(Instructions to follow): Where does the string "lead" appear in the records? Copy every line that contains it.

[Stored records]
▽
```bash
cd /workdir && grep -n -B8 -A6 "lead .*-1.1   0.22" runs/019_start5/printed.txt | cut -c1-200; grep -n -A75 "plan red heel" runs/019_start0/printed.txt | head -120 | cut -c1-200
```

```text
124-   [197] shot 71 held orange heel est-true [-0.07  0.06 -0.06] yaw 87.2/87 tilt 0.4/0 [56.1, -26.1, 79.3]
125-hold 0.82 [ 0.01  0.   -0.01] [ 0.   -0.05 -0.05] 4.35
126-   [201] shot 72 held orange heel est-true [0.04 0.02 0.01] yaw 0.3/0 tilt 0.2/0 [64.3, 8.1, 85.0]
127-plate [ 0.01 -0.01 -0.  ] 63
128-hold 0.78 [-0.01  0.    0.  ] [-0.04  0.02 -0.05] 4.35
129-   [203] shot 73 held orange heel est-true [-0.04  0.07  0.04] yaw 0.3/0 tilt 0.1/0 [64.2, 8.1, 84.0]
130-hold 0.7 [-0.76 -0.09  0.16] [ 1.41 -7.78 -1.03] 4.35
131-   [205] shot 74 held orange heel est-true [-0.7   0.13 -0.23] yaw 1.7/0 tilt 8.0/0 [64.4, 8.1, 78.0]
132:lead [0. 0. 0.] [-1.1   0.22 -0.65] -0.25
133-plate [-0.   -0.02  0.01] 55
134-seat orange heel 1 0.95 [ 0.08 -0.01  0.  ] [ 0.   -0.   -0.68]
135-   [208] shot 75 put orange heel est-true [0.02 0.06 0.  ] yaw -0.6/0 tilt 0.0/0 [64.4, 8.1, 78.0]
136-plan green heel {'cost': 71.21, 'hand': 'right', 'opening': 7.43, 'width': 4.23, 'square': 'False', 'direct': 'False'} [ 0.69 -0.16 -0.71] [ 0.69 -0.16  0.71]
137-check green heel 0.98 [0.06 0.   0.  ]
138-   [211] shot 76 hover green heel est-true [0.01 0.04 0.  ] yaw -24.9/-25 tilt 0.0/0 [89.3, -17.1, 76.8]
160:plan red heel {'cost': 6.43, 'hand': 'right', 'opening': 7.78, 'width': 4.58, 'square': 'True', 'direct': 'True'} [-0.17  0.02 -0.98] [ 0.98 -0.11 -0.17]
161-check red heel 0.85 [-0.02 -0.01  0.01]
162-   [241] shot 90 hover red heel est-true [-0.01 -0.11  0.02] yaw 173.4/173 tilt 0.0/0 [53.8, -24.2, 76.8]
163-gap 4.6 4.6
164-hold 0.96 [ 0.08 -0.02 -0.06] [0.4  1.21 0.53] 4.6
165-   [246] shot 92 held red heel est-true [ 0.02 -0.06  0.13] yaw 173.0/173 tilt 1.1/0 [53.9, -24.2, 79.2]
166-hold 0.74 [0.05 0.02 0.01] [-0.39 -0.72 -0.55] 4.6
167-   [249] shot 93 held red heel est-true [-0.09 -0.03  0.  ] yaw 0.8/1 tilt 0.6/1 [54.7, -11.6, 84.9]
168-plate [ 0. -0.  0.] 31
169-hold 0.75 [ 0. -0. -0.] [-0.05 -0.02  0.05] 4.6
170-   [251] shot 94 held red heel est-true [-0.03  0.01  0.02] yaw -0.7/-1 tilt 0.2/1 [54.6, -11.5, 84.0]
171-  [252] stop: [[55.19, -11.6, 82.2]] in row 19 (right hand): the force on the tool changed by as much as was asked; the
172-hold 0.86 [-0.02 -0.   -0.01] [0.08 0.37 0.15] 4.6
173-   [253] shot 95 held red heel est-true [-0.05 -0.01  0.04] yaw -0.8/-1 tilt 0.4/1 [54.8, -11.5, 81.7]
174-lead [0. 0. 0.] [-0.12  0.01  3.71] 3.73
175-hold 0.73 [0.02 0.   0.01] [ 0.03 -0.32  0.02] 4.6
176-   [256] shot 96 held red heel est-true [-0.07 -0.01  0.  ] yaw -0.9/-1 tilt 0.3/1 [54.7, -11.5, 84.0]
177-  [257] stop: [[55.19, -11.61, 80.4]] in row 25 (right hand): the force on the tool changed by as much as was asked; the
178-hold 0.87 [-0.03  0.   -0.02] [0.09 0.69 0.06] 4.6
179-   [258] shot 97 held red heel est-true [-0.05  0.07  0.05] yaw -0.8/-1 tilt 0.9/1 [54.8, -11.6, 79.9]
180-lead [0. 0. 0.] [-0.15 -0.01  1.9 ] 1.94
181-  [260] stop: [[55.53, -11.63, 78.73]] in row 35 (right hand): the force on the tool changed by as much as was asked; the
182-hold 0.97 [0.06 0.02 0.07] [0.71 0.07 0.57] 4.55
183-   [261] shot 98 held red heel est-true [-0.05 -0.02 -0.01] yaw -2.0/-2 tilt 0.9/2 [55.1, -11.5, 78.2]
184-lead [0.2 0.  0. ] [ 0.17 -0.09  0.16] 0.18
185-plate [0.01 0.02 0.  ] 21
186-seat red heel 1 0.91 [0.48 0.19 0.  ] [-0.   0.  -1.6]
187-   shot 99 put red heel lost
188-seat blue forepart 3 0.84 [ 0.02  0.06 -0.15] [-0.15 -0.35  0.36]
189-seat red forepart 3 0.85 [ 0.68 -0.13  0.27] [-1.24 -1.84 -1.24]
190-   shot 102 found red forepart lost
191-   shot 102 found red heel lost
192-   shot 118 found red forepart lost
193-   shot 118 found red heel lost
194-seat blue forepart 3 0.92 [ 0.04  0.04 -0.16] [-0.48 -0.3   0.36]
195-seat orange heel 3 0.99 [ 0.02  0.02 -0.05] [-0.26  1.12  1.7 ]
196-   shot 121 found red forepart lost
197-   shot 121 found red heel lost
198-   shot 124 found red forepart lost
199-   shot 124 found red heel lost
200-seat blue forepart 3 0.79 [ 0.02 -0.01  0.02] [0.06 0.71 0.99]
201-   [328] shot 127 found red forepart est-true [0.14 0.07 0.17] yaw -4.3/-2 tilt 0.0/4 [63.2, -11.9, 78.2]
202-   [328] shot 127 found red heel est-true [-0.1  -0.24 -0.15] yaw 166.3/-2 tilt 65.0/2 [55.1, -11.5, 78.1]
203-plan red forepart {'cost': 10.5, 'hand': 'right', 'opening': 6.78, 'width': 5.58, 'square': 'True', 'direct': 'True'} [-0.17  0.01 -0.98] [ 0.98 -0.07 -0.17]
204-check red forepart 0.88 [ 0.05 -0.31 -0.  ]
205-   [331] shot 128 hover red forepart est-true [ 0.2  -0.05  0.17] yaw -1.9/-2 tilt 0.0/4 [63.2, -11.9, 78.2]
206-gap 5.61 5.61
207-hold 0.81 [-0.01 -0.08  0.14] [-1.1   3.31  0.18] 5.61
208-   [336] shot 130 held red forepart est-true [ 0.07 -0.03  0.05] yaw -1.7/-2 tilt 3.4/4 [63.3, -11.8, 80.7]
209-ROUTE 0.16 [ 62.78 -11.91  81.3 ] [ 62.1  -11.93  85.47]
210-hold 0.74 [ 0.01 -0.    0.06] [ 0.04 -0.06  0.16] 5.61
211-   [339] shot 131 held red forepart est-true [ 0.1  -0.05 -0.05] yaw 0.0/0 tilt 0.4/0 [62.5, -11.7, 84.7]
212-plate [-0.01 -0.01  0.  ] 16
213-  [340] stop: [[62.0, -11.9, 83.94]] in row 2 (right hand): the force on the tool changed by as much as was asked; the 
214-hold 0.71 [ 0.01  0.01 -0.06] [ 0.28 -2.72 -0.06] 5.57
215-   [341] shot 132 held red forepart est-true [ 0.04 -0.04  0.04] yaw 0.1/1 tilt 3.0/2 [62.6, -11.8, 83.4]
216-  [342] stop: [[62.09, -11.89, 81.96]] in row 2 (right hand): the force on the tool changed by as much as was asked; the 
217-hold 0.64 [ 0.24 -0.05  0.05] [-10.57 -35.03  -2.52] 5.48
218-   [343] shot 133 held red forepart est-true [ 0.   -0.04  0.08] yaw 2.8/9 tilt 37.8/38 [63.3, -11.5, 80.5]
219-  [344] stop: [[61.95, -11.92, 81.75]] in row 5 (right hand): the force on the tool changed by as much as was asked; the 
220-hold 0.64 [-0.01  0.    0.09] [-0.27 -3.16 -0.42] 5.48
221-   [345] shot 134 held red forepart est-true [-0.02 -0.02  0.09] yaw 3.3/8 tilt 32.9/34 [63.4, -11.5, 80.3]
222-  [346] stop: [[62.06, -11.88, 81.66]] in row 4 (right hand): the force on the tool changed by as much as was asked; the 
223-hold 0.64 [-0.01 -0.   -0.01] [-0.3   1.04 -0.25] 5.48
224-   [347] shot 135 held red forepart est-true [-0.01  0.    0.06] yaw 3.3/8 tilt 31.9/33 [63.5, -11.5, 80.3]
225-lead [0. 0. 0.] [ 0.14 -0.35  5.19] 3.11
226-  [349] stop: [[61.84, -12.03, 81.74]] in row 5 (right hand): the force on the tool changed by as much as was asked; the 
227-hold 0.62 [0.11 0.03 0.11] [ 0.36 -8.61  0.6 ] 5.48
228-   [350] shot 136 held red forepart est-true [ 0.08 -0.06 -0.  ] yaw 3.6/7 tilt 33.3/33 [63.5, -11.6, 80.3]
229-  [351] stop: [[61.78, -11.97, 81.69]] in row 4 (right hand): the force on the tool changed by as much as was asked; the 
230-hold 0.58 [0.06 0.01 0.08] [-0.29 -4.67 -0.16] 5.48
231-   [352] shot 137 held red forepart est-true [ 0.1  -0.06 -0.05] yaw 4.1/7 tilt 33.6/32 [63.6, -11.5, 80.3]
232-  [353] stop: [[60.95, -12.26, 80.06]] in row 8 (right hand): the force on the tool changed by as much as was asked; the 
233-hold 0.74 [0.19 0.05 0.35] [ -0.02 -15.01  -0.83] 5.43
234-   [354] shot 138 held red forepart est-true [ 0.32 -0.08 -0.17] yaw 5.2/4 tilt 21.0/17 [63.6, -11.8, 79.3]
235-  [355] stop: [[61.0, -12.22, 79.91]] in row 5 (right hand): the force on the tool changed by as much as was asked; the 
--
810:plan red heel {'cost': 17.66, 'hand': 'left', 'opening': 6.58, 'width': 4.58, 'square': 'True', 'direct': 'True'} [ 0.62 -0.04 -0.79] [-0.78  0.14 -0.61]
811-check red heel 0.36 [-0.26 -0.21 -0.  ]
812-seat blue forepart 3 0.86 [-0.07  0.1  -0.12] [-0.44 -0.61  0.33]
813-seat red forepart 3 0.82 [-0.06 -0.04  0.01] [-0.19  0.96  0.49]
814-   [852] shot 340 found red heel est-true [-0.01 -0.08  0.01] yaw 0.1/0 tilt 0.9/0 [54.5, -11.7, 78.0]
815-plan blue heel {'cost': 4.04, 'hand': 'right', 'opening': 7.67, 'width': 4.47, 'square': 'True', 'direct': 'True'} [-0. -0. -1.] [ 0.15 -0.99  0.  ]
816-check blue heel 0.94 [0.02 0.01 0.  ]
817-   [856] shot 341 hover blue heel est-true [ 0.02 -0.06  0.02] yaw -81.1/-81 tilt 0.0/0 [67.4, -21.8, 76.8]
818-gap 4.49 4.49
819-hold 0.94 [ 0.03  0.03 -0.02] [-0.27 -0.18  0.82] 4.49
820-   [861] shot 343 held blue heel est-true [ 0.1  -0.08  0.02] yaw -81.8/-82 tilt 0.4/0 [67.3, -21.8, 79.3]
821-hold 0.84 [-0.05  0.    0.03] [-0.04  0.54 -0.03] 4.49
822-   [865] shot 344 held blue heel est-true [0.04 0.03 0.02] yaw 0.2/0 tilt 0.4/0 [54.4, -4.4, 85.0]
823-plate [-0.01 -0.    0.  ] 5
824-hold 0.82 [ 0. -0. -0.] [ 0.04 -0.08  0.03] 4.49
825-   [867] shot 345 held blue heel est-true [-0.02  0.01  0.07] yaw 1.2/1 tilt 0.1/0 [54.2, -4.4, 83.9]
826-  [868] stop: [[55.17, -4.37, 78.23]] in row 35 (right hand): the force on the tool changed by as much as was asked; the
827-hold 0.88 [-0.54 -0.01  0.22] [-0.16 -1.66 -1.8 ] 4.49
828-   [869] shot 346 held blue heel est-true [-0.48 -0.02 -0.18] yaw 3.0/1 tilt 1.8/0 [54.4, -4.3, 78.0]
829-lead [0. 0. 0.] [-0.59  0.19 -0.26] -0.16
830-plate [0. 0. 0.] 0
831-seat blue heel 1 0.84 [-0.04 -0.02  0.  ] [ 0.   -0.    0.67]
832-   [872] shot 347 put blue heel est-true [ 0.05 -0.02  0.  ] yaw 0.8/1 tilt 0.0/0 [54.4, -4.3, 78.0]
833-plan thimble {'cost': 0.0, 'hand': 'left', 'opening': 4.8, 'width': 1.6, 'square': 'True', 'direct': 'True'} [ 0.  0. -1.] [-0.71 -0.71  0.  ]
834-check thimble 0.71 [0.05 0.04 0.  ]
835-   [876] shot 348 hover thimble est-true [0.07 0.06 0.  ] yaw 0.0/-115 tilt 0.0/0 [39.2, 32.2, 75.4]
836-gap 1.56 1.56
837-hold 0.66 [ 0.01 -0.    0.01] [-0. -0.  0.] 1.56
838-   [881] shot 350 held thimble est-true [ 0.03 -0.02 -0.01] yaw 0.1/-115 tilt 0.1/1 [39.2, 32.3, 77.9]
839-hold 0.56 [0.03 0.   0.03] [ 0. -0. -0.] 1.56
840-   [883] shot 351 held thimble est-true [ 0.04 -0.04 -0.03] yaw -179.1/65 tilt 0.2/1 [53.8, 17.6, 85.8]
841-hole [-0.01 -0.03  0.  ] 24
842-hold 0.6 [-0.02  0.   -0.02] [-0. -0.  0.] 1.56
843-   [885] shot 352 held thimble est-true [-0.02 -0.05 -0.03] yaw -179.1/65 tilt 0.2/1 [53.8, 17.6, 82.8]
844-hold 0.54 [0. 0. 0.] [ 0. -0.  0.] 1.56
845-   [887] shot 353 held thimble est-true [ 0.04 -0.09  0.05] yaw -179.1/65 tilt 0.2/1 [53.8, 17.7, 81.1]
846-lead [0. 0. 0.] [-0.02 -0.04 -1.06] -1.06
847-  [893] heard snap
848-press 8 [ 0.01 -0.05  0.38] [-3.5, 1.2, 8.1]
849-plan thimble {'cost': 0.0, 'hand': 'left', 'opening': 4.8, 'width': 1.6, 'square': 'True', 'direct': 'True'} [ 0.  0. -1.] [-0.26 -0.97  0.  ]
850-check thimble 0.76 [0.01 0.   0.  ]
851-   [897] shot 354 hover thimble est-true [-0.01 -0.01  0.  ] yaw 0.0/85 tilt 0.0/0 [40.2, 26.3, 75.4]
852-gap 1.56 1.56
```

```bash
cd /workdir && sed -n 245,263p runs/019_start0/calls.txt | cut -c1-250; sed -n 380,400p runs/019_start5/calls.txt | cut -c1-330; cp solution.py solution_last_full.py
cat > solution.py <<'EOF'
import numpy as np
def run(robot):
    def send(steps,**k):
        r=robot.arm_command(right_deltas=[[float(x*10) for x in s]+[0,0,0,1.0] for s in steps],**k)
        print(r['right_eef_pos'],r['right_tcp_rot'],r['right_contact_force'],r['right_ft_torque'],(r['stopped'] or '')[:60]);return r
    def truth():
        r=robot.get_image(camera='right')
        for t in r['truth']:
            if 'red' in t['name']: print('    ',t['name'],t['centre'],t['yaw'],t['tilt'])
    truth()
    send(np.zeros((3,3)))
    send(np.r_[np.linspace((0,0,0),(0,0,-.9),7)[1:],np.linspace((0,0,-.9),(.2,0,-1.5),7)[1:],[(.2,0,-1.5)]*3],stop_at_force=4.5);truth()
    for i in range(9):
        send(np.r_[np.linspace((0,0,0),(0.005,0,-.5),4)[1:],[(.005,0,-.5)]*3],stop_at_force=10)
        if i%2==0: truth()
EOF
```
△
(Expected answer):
cd /workdir && grep -n -B8 -A6 "lead .*-1.1   0.22" runs/019_start5/printed.txt | cut -c1-200; grep -n -A75 "plan red heel" runs/019_start0/printed.txt | head -120 | cut -c1-200
132:lead [0. 0. 0.] [-1.1   0.22 -0.65] -0.25
174-lead [0. 0. 0.] [-0.12  0.01  3.71] 3.73
180-lead [0. 0. 0.] [-0.15 -0.01  1.9 ] 1.94
184-lead [0.2 0.  0. ] [ 0.17 -0.09  0.16] 0.18
225-lead [0. 0. 0.] [ 0.14 -0.35  5.19] 3.11
829-lead [0. 0. 0.] [-0.59  0.19 -0.26] -0.16
846-lead [0. 0. 0.] [-0.02 -0.04 -1.06] -1.06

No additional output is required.